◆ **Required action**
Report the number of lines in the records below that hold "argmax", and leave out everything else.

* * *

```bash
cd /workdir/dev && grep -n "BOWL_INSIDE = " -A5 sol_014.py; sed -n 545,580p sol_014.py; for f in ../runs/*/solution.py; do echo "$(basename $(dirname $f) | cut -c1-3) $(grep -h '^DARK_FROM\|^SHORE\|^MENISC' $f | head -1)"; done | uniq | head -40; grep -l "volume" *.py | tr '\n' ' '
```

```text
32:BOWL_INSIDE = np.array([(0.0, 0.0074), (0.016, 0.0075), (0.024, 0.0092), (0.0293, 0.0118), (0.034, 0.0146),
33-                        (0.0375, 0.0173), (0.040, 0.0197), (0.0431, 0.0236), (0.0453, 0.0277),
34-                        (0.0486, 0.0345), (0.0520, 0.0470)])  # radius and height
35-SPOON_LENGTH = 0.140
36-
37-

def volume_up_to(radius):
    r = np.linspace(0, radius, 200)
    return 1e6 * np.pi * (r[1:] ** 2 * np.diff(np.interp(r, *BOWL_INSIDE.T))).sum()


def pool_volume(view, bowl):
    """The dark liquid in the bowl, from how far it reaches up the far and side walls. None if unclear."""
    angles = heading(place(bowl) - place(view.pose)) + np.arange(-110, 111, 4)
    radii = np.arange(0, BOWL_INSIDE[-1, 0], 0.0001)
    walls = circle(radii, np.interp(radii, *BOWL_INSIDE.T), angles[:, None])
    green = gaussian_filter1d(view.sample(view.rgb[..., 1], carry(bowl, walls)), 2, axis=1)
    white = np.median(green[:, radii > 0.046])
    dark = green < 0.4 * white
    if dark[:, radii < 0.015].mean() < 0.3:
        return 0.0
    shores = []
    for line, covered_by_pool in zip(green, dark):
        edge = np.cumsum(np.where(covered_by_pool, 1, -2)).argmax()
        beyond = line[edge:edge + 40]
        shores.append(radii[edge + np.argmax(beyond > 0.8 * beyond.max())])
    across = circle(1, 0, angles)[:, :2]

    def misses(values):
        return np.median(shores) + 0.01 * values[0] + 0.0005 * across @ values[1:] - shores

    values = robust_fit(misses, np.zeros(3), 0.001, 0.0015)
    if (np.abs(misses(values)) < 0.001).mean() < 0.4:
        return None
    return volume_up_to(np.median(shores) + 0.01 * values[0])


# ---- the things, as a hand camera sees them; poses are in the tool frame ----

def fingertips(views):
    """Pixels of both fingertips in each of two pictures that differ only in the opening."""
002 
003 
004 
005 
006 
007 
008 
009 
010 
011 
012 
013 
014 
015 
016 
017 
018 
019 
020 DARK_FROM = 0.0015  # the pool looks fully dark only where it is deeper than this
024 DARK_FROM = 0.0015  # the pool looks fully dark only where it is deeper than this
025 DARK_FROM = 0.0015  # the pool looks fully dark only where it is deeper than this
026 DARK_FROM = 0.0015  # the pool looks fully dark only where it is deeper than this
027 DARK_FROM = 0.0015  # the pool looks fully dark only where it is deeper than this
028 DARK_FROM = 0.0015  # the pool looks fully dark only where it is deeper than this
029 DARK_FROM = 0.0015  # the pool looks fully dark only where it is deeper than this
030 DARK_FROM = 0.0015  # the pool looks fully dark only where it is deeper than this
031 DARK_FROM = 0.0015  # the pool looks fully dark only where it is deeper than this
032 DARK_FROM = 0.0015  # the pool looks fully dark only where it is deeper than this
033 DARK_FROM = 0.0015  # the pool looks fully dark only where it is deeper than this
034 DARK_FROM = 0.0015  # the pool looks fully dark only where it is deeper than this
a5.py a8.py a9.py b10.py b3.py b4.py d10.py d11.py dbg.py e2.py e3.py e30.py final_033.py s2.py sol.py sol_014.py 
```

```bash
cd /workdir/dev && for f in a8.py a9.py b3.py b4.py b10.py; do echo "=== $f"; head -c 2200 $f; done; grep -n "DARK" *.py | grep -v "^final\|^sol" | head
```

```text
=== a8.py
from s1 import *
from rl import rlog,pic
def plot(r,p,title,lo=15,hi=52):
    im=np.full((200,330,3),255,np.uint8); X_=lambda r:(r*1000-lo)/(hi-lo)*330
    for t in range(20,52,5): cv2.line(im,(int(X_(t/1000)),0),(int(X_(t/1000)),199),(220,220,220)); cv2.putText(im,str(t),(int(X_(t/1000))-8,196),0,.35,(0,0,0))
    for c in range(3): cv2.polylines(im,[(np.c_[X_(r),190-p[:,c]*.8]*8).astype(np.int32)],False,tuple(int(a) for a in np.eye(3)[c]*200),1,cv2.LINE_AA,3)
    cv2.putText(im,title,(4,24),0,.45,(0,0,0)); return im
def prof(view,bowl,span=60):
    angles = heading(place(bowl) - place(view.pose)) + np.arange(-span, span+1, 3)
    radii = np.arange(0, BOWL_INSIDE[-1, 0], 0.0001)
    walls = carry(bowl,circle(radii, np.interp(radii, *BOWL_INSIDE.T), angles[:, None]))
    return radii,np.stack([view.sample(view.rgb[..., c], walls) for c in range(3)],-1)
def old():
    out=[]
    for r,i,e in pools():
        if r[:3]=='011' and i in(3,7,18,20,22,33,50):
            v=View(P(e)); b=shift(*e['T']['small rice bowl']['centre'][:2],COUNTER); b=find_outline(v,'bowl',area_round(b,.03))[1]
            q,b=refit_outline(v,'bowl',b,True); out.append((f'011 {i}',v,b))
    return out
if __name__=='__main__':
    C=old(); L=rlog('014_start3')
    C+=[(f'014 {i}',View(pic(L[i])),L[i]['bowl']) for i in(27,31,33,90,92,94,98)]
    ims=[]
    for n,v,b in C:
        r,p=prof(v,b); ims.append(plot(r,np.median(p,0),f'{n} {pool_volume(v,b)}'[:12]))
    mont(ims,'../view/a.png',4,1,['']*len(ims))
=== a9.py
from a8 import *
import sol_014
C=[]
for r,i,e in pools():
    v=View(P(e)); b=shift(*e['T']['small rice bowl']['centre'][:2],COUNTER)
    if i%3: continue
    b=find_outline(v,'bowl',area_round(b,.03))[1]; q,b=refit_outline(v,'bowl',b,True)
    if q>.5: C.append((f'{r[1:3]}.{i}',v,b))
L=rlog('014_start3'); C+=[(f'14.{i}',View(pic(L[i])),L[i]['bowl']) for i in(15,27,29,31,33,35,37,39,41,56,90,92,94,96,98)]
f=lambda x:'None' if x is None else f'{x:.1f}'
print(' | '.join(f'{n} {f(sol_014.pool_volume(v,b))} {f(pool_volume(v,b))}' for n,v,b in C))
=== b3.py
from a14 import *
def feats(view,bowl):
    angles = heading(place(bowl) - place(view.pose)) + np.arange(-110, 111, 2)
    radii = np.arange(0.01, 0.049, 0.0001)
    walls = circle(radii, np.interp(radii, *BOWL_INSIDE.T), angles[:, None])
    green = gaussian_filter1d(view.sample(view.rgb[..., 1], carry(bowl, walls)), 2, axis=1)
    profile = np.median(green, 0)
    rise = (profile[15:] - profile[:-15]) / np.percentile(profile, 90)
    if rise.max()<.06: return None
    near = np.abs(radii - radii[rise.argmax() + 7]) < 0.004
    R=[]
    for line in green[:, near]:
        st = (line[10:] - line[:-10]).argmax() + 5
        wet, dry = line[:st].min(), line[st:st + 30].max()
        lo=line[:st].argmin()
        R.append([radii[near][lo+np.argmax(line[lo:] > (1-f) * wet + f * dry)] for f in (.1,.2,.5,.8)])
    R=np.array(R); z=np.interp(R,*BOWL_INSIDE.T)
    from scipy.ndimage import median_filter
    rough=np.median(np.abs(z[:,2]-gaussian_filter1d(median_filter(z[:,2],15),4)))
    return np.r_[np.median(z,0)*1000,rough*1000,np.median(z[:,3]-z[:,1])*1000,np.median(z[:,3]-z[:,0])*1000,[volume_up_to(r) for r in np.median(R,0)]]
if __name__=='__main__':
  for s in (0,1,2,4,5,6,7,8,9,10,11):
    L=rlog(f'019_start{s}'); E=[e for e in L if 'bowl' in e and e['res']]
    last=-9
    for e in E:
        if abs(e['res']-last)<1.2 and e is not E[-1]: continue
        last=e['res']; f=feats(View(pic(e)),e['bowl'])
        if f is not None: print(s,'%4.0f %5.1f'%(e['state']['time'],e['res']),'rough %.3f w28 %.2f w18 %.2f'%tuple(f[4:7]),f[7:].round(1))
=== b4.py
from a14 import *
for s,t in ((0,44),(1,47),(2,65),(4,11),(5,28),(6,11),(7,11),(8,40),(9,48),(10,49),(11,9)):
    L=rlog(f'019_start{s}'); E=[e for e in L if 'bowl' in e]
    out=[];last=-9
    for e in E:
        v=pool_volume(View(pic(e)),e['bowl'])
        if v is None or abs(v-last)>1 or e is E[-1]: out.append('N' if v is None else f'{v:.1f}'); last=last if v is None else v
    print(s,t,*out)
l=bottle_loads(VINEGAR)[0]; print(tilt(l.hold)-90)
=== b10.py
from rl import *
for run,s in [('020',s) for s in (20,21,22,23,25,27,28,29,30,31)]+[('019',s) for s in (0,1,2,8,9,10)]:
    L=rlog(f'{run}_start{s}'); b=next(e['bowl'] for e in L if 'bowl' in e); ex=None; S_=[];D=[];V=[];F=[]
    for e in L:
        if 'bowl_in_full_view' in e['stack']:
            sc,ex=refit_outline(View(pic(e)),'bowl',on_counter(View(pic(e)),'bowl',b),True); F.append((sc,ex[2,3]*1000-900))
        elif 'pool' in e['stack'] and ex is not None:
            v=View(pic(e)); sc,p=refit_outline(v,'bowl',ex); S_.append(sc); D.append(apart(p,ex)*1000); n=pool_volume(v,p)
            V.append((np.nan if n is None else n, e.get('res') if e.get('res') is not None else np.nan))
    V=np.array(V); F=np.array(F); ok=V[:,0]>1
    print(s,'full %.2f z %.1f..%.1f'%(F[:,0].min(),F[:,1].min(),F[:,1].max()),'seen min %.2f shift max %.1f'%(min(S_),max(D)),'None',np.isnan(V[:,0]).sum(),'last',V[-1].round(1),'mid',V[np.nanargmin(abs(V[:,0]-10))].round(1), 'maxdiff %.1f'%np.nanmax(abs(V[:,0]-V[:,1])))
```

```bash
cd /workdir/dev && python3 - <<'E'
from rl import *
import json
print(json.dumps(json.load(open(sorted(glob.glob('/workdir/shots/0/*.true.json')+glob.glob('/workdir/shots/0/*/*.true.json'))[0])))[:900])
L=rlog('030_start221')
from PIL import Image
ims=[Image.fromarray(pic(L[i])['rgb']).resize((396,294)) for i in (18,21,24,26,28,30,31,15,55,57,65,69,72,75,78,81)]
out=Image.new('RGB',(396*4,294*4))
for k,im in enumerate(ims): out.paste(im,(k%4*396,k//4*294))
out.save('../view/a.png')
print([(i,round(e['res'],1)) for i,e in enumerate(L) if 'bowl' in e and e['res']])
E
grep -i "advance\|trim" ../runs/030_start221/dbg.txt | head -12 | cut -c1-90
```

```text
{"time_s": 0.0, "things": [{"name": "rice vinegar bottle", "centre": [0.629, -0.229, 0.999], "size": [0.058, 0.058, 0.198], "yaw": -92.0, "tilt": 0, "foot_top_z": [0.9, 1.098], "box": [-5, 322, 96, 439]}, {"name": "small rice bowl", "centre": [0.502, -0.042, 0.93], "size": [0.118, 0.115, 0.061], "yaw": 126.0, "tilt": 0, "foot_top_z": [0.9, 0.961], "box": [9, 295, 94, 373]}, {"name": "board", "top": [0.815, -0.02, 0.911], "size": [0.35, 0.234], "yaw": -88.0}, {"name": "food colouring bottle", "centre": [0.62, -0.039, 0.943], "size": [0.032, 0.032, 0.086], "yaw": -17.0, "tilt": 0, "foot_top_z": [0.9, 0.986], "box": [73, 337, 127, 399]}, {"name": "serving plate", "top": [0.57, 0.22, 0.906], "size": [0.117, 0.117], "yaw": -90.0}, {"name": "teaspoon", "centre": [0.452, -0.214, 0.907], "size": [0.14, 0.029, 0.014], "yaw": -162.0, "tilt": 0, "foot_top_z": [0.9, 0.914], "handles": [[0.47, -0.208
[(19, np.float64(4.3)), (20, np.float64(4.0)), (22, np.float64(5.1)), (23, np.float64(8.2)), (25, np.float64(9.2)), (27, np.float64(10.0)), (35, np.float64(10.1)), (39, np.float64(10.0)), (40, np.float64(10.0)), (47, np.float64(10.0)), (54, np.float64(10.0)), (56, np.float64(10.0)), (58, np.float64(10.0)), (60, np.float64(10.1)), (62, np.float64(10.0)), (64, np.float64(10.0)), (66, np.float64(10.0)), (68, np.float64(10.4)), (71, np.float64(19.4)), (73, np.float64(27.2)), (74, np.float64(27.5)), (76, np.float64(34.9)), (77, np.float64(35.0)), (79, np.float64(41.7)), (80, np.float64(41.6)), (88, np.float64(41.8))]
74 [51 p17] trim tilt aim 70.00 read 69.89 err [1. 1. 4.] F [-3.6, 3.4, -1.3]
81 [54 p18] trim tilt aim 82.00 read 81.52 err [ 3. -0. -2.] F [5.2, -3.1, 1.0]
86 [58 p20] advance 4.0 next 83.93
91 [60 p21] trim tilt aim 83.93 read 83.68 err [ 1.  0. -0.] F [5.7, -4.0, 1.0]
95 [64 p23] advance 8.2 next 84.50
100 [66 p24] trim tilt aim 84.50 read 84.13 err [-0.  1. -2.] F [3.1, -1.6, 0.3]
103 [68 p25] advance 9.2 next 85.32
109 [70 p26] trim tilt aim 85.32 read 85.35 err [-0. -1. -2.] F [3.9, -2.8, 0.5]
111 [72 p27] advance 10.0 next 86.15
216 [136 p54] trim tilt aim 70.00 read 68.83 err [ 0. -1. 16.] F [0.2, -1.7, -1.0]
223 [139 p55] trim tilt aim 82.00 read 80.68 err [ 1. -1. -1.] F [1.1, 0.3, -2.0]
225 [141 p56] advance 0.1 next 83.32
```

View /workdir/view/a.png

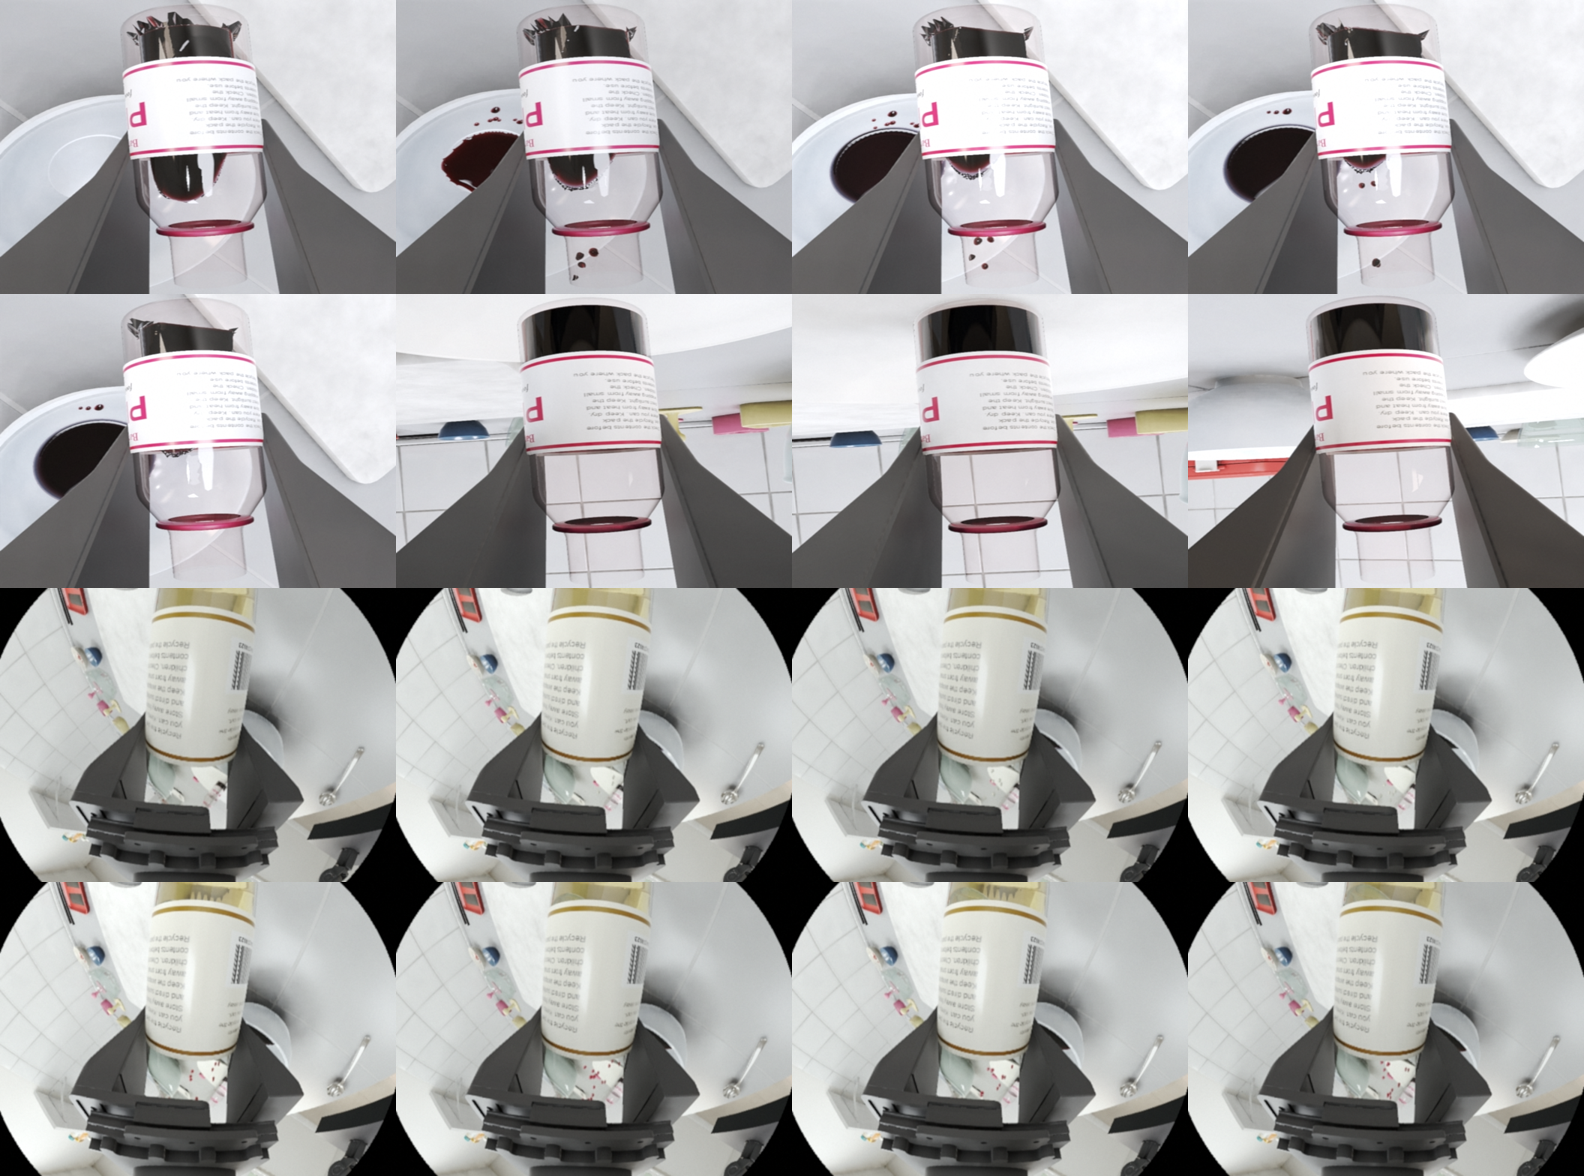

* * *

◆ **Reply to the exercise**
5